De igual manera se vuelve la mirada hacia otro lado cuando se culpa en exclusiva a los países pobres de su miseria, que en demasiadas ocasiones se ha originado por la explotación colonial de muchos de estos países y por el apoyo desvergonzado de las potencias mundiales a todos aquellos gobiernos que aunque masacrasen a su pueblo con hambre y guerras les convenían a sus intereses comerciales.
Estas formas de egoísmo que hemos visto, son el resultado de una estructura mundial que ha consagrado como valores primordiales el individualismo y el ánimo de lucro, conceptos muy arraigados entre los anglosajones, pero no tan habituales hasta hace poco en los hispanos. Cuando adoptamos estos valores como propios, es cuando surge el verdadero racismo, que es peor que el de los “skin-heads”, que no son más que un subproducto aberrante del capitalismo, que en su no dar opciones a los jóvenes, les empuja a todo tipo de equivocaciones, ya sean estas las drogodependencias o las actitudes de violencia compulsiva en las que se busca ardientemente un enemigo en quien verter la propia frustración.

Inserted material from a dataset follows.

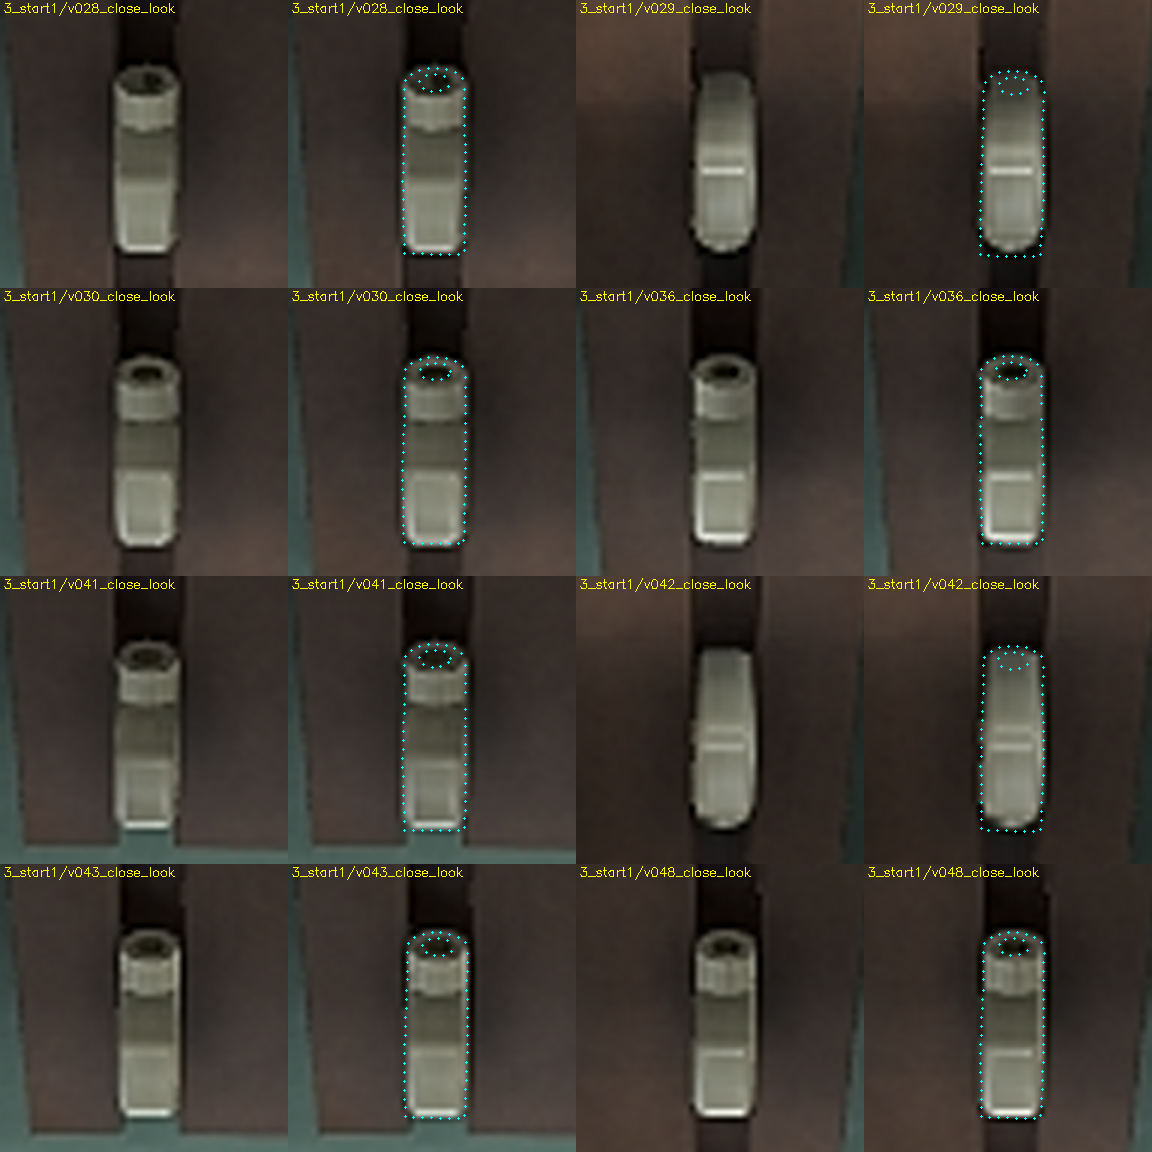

El verdadero racismo peligroso es el de los ciudadanos normales, el que permite a un individuo a la vez llenarse la boca de palabras como igualdad o solidaridad y luego no mover un dedo contra los desmanes del Fondo Monetario Internacional o del Banco Mundial, que con sus fórmulas neoliberales han empujado a Europa a cientos de miles de inmigrantes, que han quedado fuera de juego en sus países de origen. Es el racismo peligroso del que no se molesta en comprobar quienes son los beneficiados por fenómenos como la deuda externa del tercer mundo o de la expansión desmedida de las multinacionales que no dudan en organizar o propiciar guerras para después poder acceder a los contratos de reconstrucción de los países devastados por las armas, por cierto, también vendidas por ellos.
Este fenómeno que tiene un nombre, capitalismo, es el origen de la mayor parte de los racismos y dado que es un sistema inhumano, si reconocemos, como lo hago yo, que la mayor parte de los españoles son seres humanos, podremos afirmar una vez más que el racismo traído de la manos por el individualismo capitalista es, sin duda, por inhumano, un fenómeno antiespañol.